Tunisia has always had the most progressive legislation on women's rights in the Arab world and Yahyaoui believes the long period of writing has made people comfortable with its contents.
One of the most hotly debated articles guarantees "freedom of belief and conscience," which would permit atheism and the practice of non-Abrahamic religions frowned upon in other Islamic countries. It also bans incitement to violence and declaring a Muslim an apostate — a fallen Muslim — which leaves them open to death threats. In response, conservative lawmakers insisted that "attacks on the sacred" be forbidden, which many see as a threat to freedom of expression.
"This formulation is vague and gives too much leeway to the legislators to trample other rights such as the right to free expression, artistic creation and academic freedoms," warned Amna Guelleli, the Human Rights Watch representative in Tunisia. "However, the risk is reduced given the strong safeguards (in other articles) against overly broad interpretations."
Since the revolution, there has been a rise in convictions for so-called attacks on religion, especially by artists. A Tunisian cartoonist is in the second year of a seven-year sentence for posting cartoons insulting to the Prophet Muhammad on Facebook.
Constitutional scholar Slim Loghmani said despite some drawbacks, the constitution is an "historic compromise between identity and modernity" that can serve as a model for other countries in the region seeking a balance between an Arab-Islamic heritage and contemporary ideas of human rights and good governance.
"It's a step forward in the nagging question of cultural identity in Arab countries," he said, lauding in particular not just freedom of religion but what he calls the freedom "not to have a religion."
While the constitution itself will not solve the country's persistent unemployment, rising prices, crushing debt and constant demonstrations, Loghmani said it will move politics forward and reassure foreign investors that the country is back on track after a rocky transition.
"It will be a relief for the average Tunisian who is impatient to see the end of the transition period," he said. "It will reassure Tunisia's international partners that country is headed in the right direction."
The completion of the constitution is also a tribute to the assembly's disparate parties to compromise and negotiate to reach a consensus.

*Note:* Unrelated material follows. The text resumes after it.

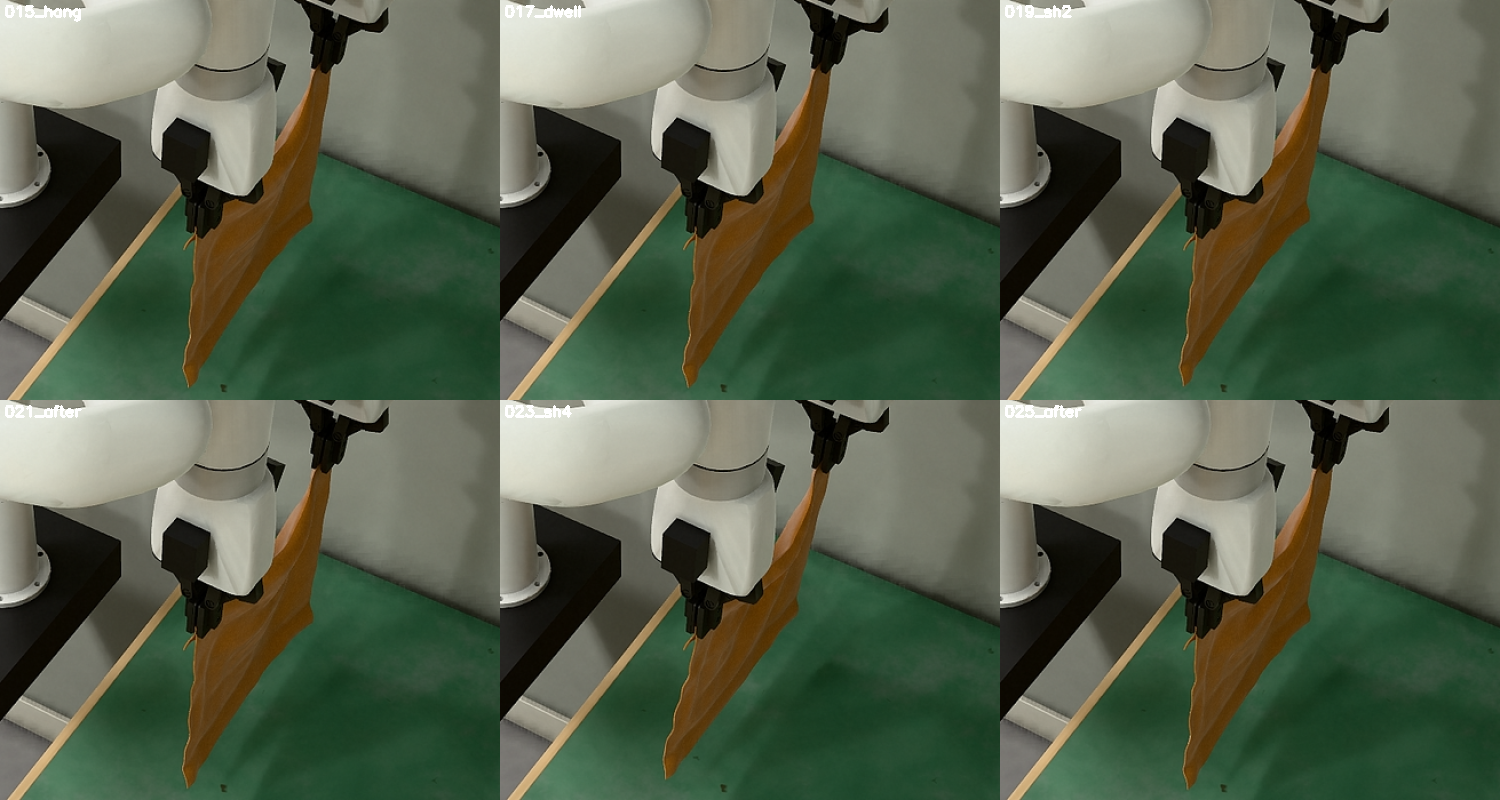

The moderate Islamist party Ennahda, which holds more than 40 percent of the seats in the assembly, backed down on putting a number of religious-inspired measures into the constitution in the face of wide opposition.
At times the constitution looked like it would never get written, with numerous walkouts by different parties and at one point a complete suspension of its activities in the wake of the assassination of a left-wing deputy in July.
In the end, Ennahda made concessions to the opposition and stepped down in favor of a caretaker government to manage the rest of the transition, allowing the constitution to be completed.
The willingness of Ennahda to negotiate stood in sharp contrast to the more overbearing approach of the Muslim Brotherhood in Egypt, which had a more dominant position in the elected parliament and held the presidency. It ran roughshod over the demands of the opposition, citing its electoral successes.
"Egyptian constitutional politics has been a winner-take-all game; Tunisian politics has been more consensual — though consensus has been difficult to achieve," said Nathan Brown, an expert on Egyptian law at George Washington University. "The Tunisian experience is one that is more likely to give birth to a functioning democracy."
The overthrow of the Muslim Brotherhood government in Egypt by the military in July and subsequent violent repression was a stern warning to Tunisia, said Yahyaoui of Bawsala, and it helped the various parties find a compromise.
"The only people who won something out of what happened in Egypt was Tunisia," she said. "Ennahda saw what happened to the Brotherhood and they didn't want to see the same scenario in Tunisia."